Embera, a forgotten people


Presentation

Médecins du Monde France works in the area organising health brigades. The community in the picture is Amparado, located more than six hours by canoe from the capital of the municipality, Bellavista. A few days before the photo was taken, six children from the village who were sick (diarrhoea, vomiting, dehydration) were taken to the health centre in Bellavista. Some of the younger ones had already died with the same symptoms. The health centre was short of everything: not only medicines, but also medical staff. The workers had been on strike for months because they had not been paid their salaries. The last doctor had left the centre three or four months earlier and had not yet been replaced. The next day, due to lack of care, two of the six children died.

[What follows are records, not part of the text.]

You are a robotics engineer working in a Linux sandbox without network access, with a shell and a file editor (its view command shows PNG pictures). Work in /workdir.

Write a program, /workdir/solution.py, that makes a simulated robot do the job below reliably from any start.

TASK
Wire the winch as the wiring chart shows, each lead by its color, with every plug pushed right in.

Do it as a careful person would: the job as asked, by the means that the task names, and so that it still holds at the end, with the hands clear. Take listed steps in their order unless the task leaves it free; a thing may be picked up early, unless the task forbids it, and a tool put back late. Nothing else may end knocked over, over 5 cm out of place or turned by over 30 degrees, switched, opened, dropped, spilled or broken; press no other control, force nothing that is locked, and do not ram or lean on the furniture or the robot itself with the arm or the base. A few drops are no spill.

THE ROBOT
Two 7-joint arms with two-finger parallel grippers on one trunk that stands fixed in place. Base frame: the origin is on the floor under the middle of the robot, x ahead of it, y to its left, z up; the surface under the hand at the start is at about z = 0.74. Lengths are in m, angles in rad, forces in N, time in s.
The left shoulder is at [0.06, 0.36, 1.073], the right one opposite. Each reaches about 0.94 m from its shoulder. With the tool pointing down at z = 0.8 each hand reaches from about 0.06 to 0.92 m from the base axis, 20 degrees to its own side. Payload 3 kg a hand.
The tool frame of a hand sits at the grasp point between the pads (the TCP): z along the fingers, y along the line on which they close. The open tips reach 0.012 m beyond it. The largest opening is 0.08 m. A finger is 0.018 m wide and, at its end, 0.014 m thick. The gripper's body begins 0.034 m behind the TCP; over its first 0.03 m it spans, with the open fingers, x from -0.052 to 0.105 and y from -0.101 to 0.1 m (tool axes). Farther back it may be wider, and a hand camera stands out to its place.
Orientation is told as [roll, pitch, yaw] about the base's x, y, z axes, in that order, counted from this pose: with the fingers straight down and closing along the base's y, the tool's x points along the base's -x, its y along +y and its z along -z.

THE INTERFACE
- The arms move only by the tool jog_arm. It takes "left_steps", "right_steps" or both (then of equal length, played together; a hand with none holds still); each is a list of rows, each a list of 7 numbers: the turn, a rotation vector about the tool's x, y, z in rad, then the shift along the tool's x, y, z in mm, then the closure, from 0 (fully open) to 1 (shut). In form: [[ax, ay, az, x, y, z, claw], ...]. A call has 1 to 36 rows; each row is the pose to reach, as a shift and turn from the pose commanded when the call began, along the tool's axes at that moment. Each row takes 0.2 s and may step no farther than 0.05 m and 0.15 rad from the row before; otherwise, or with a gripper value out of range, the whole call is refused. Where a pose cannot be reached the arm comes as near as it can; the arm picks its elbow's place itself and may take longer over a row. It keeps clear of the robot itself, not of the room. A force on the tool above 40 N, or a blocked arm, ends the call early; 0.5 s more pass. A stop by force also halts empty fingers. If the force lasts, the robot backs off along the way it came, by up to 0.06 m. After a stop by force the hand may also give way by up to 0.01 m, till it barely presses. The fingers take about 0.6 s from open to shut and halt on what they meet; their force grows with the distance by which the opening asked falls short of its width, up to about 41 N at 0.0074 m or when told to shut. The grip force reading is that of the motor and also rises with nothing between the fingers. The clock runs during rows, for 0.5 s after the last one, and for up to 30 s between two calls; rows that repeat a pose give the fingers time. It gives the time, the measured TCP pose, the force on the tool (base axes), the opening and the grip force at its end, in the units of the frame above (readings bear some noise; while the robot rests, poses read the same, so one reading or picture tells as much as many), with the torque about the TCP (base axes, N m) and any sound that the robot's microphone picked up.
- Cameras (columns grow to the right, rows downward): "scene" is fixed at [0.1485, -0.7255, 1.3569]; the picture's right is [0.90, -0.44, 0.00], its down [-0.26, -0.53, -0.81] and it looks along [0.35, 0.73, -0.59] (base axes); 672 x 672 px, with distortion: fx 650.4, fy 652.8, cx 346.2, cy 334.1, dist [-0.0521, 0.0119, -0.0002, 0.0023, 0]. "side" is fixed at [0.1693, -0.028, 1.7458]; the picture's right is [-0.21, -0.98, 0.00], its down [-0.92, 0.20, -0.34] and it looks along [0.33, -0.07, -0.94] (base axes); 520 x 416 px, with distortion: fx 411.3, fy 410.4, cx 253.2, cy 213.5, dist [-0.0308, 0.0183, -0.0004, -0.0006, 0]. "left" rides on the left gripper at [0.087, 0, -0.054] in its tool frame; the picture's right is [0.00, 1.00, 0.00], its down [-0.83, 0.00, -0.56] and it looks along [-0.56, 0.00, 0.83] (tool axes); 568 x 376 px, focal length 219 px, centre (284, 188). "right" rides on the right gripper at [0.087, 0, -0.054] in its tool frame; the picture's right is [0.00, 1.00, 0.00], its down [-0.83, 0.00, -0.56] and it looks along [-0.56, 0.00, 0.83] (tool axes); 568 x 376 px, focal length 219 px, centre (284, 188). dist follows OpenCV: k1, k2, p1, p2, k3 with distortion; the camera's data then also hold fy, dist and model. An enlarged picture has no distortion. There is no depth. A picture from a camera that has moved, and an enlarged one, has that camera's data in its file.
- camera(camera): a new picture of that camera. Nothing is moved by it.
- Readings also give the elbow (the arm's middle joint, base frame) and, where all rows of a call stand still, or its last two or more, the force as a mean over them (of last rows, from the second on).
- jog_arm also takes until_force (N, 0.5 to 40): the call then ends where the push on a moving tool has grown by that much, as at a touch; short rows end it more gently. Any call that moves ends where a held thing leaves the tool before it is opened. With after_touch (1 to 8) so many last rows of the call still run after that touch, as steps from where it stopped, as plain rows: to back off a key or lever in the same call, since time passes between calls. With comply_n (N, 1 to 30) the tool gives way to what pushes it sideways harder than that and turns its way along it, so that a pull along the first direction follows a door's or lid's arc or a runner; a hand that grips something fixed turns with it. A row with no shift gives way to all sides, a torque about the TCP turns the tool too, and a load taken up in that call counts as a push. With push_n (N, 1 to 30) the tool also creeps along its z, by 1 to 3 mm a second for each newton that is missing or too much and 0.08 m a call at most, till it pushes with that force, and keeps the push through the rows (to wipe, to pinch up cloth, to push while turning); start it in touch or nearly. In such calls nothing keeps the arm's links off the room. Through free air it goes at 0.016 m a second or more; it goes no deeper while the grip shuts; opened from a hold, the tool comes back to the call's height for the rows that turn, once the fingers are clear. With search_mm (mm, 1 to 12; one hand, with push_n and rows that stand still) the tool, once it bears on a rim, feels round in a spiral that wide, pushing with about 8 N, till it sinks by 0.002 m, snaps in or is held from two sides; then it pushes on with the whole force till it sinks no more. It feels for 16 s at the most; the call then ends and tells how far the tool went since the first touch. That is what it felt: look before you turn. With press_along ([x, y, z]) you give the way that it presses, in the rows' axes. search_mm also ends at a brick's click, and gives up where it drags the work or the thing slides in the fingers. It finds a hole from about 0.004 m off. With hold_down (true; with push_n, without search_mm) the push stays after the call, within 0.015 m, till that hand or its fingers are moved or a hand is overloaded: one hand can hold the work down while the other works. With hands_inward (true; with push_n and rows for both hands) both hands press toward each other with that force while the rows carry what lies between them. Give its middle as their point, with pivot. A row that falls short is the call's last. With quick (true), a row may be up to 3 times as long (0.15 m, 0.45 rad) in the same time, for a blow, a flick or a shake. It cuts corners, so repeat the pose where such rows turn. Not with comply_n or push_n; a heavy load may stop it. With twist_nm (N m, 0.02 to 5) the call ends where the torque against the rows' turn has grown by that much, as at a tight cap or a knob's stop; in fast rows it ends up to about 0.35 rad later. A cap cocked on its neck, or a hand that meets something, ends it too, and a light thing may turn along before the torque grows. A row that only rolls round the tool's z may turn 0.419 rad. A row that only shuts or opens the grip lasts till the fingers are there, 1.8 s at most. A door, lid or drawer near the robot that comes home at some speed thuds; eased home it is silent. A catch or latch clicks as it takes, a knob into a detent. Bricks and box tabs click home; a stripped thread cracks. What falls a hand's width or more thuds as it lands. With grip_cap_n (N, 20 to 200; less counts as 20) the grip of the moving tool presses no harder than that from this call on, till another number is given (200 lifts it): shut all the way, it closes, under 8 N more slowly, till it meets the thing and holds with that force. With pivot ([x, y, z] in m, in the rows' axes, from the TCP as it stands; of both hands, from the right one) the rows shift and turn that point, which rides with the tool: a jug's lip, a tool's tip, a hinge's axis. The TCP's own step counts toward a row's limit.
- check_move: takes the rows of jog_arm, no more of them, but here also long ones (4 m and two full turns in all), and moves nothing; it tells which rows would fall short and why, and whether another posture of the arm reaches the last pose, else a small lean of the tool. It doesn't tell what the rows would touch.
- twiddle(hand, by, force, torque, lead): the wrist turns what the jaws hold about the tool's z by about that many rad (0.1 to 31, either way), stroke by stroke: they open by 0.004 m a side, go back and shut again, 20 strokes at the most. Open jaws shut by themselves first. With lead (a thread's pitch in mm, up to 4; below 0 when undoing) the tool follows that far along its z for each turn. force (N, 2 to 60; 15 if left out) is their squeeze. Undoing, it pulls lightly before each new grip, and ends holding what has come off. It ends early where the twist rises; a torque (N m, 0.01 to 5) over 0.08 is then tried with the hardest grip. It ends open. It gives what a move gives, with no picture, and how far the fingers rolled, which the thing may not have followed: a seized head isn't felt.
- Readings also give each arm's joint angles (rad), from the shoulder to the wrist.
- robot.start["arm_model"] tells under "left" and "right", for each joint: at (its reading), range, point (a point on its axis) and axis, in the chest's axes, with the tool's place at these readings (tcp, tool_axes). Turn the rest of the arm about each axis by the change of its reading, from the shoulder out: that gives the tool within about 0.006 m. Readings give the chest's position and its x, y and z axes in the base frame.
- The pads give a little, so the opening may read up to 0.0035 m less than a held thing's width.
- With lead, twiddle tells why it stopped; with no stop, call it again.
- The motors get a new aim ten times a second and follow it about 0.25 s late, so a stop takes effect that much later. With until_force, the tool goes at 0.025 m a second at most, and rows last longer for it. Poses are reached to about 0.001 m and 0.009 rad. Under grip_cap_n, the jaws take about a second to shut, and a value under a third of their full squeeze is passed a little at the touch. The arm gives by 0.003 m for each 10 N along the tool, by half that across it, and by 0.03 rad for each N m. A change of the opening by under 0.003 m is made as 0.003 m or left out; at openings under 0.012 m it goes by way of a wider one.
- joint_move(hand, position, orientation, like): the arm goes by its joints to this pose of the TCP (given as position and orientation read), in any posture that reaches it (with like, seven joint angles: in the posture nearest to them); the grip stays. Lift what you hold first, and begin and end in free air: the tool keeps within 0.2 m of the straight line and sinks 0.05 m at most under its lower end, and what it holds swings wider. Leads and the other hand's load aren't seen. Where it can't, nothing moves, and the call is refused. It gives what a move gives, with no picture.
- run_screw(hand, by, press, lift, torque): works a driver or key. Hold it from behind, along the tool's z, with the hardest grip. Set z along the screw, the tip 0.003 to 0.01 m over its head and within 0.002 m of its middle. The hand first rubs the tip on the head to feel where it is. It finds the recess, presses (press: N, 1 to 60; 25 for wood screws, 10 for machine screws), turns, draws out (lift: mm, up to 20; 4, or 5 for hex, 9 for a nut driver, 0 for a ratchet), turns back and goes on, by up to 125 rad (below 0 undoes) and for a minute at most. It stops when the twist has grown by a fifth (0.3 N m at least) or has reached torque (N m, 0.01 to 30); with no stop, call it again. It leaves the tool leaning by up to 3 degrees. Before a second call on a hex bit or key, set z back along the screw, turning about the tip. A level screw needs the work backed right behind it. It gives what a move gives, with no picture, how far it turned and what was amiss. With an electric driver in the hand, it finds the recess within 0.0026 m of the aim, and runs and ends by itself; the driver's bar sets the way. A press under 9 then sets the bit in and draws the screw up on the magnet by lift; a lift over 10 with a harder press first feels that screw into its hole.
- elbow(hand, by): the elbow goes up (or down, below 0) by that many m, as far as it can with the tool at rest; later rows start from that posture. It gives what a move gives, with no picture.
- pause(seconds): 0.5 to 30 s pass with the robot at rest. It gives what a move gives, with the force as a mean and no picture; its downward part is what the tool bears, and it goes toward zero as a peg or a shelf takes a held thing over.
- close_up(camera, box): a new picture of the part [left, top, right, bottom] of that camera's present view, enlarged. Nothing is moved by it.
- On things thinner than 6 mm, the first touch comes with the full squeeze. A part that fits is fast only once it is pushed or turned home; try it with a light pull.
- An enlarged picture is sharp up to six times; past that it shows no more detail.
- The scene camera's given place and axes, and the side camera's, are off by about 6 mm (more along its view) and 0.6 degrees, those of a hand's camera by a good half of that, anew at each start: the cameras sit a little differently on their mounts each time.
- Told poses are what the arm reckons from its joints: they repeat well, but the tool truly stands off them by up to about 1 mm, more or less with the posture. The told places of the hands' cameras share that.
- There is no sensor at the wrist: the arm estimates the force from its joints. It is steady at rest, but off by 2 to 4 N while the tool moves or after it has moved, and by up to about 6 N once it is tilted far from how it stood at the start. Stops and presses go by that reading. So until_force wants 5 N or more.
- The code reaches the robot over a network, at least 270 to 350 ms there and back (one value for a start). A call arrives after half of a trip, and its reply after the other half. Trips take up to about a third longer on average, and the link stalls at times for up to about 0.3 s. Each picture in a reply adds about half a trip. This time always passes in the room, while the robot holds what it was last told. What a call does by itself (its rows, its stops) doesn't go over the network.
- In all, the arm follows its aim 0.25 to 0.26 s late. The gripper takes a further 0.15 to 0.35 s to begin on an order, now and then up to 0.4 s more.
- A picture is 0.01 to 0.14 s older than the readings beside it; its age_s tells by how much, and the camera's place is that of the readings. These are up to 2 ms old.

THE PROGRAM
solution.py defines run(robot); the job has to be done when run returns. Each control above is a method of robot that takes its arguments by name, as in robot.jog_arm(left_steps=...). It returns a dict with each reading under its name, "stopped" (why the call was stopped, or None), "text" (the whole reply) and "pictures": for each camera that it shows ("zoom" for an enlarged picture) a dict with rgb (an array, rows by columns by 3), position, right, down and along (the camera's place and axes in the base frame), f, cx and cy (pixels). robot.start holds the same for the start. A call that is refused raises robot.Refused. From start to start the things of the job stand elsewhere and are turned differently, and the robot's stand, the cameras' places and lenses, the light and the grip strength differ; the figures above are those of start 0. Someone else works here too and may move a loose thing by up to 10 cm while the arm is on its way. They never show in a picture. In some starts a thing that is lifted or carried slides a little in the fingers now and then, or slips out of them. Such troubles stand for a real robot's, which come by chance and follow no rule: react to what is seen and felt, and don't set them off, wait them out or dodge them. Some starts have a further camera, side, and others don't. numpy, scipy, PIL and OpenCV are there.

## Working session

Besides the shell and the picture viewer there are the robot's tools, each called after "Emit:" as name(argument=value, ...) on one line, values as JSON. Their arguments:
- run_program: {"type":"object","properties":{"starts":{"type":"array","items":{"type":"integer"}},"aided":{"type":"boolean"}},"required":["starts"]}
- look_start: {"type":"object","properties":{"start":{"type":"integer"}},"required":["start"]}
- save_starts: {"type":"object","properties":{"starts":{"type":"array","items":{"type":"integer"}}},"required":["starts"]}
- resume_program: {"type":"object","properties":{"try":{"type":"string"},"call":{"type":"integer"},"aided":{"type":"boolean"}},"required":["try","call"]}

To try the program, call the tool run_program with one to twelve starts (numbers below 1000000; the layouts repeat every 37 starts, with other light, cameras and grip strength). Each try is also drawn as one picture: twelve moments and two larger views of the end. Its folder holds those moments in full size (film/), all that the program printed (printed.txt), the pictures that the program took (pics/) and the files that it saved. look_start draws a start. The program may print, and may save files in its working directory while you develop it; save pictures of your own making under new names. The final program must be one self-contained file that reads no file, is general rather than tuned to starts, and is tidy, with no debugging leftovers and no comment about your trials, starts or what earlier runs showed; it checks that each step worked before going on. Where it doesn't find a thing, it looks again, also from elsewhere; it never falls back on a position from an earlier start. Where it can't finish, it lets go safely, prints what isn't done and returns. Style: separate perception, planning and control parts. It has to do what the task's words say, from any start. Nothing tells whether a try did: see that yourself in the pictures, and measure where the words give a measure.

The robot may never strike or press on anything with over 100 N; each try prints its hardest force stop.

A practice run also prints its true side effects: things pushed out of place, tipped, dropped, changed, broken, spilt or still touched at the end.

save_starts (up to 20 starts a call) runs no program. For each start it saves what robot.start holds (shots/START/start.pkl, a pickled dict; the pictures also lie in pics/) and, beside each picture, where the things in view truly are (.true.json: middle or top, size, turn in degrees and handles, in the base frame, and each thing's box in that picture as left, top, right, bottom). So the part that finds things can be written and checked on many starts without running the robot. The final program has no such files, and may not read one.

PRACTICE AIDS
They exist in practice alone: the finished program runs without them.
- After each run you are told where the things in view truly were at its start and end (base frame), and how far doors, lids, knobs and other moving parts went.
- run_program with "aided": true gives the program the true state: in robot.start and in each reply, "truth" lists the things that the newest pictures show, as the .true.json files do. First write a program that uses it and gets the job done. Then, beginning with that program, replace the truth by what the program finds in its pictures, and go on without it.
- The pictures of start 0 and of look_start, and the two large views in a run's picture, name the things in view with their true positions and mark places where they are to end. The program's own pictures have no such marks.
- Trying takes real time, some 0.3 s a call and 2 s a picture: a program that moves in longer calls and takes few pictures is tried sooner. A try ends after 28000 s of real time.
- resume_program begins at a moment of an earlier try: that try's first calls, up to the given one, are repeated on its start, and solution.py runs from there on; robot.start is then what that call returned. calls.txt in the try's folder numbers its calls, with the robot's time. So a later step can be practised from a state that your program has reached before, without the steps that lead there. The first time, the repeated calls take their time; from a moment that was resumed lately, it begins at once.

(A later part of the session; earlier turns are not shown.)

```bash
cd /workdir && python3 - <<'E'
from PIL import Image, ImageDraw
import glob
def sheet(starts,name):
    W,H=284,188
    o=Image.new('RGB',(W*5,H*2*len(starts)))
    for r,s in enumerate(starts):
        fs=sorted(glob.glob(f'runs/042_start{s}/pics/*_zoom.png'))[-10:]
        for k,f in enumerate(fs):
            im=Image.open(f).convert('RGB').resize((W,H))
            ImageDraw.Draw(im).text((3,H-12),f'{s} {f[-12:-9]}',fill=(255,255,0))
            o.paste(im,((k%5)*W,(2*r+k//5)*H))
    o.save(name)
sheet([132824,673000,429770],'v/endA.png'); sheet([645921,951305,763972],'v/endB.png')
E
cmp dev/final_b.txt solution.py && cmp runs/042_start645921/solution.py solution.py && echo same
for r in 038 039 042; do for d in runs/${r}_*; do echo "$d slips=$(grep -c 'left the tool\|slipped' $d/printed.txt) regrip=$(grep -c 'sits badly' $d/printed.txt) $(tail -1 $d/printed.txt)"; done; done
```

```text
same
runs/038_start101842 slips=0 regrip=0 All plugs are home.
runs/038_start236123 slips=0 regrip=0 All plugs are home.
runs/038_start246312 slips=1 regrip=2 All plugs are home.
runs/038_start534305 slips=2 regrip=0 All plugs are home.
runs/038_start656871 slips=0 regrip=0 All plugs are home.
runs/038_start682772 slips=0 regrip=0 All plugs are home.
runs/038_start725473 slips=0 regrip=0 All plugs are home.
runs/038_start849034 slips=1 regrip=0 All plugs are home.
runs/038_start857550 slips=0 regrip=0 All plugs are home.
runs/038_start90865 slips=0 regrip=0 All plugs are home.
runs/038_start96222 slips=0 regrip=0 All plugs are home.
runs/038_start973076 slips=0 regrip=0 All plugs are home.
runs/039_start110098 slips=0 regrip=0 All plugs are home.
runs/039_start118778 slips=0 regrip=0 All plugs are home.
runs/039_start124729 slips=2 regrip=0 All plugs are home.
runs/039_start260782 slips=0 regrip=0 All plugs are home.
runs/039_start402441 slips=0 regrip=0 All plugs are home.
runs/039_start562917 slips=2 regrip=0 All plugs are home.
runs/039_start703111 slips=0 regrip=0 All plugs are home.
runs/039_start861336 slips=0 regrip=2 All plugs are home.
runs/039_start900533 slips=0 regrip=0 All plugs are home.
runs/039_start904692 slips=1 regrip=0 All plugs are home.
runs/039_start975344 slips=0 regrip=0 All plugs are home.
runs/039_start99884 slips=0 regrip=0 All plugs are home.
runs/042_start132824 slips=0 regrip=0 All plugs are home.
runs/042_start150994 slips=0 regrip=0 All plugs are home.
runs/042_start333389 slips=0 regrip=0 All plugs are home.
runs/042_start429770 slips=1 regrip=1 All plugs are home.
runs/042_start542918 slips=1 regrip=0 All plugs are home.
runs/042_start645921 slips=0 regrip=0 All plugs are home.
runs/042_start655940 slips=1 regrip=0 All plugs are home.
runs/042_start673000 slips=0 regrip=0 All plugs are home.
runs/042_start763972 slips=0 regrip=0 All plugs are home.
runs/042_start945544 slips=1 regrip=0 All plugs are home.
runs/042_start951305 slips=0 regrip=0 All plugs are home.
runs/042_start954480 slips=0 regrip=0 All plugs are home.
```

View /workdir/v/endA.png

This photo was taken in March 2005, in an Embera community, one of Colombia’s many indigenous ethnic groups. Some of these communities live in the department of El Chocó, deep in the jungle, amid armed conflict between guerrillas, paramilitaries, and state forces. Rivers are their only means of communication.


Biography

French photographer, currently living in Medellín, Colombia. Worked in Mexico for the newspaper Público (Milenio group) in Guadalajara and the newspaper Noroeste in Mazatlán and Culiacán. He did several reports in Nicaragua and Guatemala. He also worked in the department of Chocó in Colombia with the French NGO Médecins du Monde, as well as in Haiti after the 2010 earthquake. In Chocó, he took several photos of the indigenous and Afro-Colombian peoples of Medio Atrato. With the same NGO, he did reportages in Angola during the cholera epidemic in 2006 and on Latin American migrants on the US-Mexico border in Tijuana and Mexicali. He has held several exhibitions in France, Mexico, and Colombia.